12. The medical information processing device according to claim 11, wherein the processing circuit is configured to generate the second ultrasonic data by excluding the improper signal point from the signal point after integration.
13. The medical information processing device according to claim 11, wherein the processing circuit is configured to specify a signal point at a position where a signal extraction frequency is less than a reference, as the improper signal point.
14. The medical information processing device according to claim 11, wherein the processing circuit is configured to specify a frame in which a change in number of extraction signals in a frame direction is more than a reference, as the improper frame.
15. The medical information processing device according to claim 1, wherein the processing circuit is configured to
divide the first ultrasonic data into a plurality of pieces of ultrasonic data, extract a peak from each of the pieces of ultrasonic data, and extract third ultrasonic data,
assign the third ultrasonic data to a corresponding position on the first ultrasonic data and generate fourth ultrasonic data, and
combine the fourth ultrasonic data and generate the second ultrasonic data.

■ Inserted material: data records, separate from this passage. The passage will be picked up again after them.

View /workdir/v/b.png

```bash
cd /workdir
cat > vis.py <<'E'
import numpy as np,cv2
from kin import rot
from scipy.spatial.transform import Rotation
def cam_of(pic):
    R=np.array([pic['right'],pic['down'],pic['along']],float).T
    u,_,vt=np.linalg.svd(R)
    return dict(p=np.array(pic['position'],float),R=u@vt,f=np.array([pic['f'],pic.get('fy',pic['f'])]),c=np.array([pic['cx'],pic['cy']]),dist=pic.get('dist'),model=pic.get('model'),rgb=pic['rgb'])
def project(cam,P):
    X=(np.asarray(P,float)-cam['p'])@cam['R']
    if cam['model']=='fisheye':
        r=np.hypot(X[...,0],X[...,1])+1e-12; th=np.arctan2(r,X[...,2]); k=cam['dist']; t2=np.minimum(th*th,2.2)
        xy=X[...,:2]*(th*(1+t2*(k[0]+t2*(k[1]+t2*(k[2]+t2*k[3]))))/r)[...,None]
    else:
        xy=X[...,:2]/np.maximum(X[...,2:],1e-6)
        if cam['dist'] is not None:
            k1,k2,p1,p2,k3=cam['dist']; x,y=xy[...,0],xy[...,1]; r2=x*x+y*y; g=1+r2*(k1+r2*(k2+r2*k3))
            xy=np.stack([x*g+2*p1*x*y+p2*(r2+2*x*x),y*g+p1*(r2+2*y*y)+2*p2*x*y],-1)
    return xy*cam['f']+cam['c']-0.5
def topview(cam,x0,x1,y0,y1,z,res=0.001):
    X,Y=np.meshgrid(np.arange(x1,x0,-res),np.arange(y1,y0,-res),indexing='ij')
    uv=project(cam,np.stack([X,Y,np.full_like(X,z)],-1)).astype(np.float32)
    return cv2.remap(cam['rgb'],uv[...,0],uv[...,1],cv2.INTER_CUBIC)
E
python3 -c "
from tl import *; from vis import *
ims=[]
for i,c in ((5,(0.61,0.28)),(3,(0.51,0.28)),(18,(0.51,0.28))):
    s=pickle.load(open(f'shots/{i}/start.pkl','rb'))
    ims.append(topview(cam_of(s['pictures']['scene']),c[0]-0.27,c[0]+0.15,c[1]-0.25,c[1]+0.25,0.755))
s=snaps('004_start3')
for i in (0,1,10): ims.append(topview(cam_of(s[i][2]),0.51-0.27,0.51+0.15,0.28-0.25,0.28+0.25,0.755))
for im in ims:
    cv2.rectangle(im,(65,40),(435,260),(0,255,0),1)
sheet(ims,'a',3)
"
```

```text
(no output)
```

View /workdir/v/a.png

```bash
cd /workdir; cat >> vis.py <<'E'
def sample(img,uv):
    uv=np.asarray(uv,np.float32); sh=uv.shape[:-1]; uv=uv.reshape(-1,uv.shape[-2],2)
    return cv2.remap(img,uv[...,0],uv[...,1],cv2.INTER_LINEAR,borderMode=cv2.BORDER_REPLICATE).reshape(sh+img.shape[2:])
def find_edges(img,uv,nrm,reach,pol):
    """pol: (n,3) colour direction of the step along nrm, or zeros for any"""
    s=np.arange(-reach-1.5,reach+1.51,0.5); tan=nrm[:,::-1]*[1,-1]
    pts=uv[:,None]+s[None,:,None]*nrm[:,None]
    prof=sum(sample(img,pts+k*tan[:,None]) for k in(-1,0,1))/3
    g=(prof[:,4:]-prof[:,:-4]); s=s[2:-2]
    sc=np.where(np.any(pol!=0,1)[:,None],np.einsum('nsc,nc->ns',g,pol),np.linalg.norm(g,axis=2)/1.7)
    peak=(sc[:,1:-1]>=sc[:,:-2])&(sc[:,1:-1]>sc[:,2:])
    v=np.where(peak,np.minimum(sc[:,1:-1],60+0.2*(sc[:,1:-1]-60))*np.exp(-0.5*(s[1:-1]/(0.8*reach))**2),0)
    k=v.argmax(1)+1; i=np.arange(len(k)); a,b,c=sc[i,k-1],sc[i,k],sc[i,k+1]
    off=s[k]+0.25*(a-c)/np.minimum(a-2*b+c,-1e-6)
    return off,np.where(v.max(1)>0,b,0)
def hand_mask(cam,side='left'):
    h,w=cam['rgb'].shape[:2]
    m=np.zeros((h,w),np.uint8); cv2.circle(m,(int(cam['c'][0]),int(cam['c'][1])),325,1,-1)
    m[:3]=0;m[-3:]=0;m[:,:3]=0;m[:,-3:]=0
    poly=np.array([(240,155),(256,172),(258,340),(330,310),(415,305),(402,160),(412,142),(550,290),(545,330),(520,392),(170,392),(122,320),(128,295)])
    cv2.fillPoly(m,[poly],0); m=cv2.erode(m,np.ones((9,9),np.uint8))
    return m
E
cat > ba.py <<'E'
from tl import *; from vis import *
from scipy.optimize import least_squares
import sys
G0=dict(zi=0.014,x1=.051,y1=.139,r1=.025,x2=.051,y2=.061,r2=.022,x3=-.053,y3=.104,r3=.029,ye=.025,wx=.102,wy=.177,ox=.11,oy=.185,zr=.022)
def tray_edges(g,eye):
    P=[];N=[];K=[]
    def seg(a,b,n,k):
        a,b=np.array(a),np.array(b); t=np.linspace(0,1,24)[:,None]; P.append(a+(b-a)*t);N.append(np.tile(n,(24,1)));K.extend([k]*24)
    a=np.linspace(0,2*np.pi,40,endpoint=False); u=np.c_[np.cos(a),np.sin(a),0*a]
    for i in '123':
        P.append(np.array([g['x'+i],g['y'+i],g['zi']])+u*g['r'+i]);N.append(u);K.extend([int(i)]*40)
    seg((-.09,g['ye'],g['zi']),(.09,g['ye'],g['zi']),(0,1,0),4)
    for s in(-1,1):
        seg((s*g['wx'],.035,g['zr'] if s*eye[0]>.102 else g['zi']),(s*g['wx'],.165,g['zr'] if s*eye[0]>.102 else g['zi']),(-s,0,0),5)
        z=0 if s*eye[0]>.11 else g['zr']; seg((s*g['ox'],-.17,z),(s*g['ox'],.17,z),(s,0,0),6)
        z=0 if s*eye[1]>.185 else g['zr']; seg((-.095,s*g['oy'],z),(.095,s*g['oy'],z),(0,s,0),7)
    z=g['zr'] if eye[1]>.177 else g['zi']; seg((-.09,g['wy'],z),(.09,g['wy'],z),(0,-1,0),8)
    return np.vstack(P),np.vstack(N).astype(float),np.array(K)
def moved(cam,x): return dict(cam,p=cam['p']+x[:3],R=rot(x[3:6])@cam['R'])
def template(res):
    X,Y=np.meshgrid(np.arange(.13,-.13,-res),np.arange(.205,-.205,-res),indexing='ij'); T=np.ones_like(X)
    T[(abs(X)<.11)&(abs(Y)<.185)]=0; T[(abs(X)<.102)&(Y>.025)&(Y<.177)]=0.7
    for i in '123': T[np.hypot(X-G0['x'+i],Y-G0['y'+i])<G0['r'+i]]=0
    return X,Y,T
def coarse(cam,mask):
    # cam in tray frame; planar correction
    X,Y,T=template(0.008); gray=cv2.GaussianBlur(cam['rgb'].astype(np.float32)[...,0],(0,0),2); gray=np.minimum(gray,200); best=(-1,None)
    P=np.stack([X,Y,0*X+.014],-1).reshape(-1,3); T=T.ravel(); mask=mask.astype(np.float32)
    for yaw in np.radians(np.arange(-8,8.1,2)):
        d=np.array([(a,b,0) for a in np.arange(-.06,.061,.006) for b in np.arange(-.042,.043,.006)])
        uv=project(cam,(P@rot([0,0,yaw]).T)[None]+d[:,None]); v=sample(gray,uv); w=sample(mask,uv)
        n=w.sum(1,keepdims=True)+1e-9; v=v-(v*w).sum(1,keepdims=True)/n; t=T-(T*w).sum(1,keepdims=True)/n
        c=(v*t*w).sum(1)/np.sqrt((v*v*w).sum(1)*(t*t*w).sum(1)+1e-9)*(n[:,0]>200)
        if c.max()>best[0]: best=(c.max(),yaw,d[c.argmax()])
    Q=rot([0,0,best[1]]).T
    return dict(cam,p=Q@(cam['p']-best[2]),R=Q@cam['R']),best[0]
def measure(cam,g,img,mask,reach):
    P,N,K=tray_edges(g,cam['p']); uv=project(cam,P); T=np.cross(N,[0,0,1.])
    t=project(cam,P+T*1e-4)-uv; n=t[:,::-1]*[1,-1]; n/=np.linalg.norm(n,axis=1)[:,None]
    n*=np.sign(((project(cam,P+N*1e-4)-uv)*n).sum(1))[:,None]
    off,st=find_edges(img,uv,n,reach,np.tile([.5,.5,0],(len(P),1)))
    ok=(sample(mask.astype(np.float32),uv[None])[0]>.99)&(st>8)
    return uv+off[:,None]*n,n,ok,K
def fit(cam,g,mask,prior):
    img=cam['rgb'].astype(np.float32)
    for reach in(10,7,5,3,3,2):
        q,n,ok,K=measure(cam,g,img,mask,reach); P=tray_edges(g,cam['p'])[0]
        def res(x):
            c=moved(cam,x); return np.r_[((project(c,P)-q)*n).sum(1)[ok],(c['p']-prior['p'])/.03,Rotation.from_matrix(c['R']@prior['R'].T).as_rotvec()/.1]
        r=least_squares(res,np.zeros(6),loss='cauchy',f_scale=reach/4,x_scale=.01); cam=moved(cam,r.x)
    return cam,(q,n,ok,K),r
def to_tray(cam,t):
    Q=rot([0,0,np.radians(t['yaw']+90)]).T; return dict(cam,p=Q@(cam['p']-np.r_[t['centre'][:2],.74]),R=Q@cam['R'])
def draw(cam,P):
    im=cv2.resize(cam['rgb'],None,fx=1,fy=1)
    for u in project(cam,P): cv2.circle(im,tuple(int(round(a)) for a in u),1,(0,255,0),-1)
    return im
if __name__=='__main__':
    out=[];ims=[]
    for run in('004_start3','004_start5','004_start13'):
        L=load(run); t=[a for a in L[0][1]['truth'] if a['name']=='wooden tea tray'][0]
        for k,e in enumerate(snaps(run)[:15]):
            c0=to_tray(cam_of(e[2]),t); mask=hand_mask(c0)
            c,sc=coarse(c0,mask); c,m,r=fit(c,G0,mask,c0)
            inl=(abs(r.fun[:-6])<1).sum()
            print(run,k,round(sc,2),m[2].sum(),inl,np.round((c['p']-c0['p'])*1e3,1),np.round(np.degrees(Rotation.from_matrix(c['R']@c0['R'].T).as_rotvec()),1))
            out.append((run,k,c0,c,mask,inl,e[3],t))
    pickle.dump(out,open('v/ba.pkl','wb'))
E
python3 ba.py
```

16. An ultrasonic diagnosis device comprising:
a transmitter/receiver circuit configured to cause an ultrasonic probe to perform an ultrasonic scan; and
a processing circuit configured to:
acquire first ultrasonic data obtained based on a result of the ultrasonic scan of a subject;
extract continuously a signal component representing an object from the first ultrasonic data; and
output second ultrasonic data, based on the continuously extracted signal component representing the object.
17. A medical information processing method comprising:
acquiring first ultrasonic data obtained based on a result of an ultrasonic scan of a subject;
extracting continuously a signal component representing an object from the first ultrasonic data; and
outputting second ultrasonic data, based on the continuously extracted signal component representing the object.